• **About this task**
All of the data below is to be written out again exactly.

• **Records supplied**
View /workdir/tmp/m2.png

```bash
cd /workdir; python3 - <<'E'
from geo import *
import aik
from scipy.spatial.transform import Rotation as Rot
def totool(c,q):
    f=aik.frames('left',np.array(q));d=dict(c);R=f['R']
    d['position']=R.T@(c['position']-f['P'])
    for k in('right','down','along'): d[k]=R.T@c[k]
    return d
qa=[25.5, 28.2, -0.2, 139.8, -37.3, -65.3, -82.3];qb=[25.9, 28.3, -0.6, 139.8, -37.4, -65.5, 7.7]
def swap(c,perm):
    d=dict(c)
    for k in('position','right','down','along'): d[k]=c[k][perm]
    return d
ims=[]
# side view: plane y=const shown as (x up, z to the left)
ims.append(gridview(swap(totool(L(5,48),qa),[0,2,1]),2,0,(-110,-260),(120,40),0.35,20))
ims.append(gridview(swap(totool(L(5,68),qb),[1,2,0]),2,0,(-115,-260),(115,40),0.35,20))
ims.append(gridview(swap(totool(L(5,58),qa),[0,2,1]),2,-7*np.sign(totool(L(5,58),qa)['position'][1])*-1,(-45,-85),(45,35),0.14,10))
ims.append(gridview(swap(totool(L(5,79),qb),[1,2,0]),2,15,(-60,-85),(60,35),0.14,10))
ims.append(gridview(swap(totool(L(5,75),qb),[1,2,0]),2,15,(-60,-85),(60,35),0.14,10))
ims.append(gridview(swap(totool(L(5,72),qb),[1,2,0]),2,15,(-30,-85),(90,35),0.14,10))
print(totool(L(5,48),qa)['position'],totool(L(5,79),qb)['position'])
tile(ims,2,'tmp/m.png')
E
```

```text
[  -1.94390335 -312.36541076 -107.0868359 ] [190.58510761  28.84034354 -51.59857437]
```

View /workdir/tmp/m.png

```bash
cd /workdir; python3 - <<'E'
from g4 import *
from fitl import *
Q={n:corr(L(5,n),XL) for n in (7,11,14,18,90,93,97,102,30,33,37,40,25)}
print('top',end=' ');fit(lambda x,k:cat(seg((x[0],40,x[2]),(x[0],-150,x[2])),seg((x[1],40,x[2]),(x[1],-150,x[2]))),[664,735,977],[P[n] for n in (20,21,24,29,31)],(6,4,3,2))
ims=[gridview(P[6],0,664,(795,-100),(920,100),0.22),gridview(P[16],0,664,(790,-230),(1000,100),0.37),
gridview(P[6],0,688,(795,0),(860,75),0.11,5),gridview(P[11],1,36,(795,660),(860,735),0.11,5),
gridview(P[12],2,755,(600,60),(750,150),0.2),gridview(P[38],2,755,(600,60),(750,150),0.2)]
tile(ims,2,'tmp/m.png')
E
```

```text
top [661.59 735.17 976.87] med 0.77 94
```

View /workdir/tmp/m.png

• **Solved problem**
View /workdir/tmp/m2.png

```bash
cd /workdir; python3 - <<'E'
from geo import *
import aik
from scipy.spatial.transform import Rotation as Rot
def totool(c,q):
    f=aik.frames('left',np.array(q));d=dict(c);R=f['R']
    d['position']=R.T@(c['position']-f['P'])
    for k in('right','down','along'): d[k]=R.T@c[k]
    return d
qa=[25.5, 28.2, -0.2, 139.8, -37.3, -65.3, -82.3];qb=[25.9, 28.3, -0.6, 139.8, -37.4, -65.5, 7.7]
def swap(c,perm):
    d=dict(c)
    for k in('position','right','down','along'): d[k]=c[k][perm]
    return d
ims=[]
# side view: plane y=const shown as (x up, z to the left)
ims.append(gridview(swap(totool(L(5,48),qa),[0,2,1]),2,0,(-110,-260),(120,40),0.35,20))
ims.append(gridview(swap(totool(L(5,68),qb),[1,2,0]),2,0,(-115,-260),(115,40),0.35,20))
ims.append(gridview(swap(totool(L(5,58),qa),[0,2,1]),2,-7*np.sign(totool(L(5,58),qa)['position'][1])*-1,(-45,-85),(45,35),0.14,10))
ims.append(gridview(swap(totool(L(5,79),qb),[1,2,0]),2,15,(-60,-85),(60,35),0.14,10))
ims.append(gridview(swap(totool(L(5,75),qb),[1,2,0]),2,15,(-60,-85),(60,35),0.14,10))
ims.append(gridview(swap(totool(L(5,72),qb),[1,2,0]),2,15,(-30,-85),(90,35),0.14,10))
print(totool(L(5,48),qa)['position'],totool(L(5,79),qb)['position'])
tile(ims,2,'tmp/m.png')
E
```

```text
[  -1.94390335 -312.36541076 -107.0868359 ] [190.58510761  28.84034354 -51.59857437]
```

View /workdir/tmp/m.png

```bash
cd /workdir; python3 - <<'E'
from g4 import *
from fitl import *
Q={n:corr(L(5,n),XL) for n in (7,11,14,18,90,93,97,102,30,33,37,40,25)}
print('top',end=' ');fit(lambda x,k:cat(seg((x[0],40,x[2]),(x[0],-150,x[2])),seg((x[1],40,x[2]),(x[1],-150,x[2]))),[664,735,977],[P[n] for n in (20,21,24,29,31)],(6,4,3,2))
ims=[gridview(P[6],0,664,(795,-100),(920,100),0.22),gridview(P[16],0,664,(790,-230),(1000,100),0.37),
gridview(P[6],0,688,(795,0),(860,75),0.11,5),gridview(P[11],1,36,(795,660),(860,735),0.11,5),
gridview(P[12],2,755,(600,60),(750,150),0.2),gridview(P[38],2,755,(600,60),(750,150),0.2)]
tile(ims,2,'tmp/m.png')
E
```

```text
top [661.59 735.17 976.87] med 0.77 94
```

View /workdir/tmp/m.png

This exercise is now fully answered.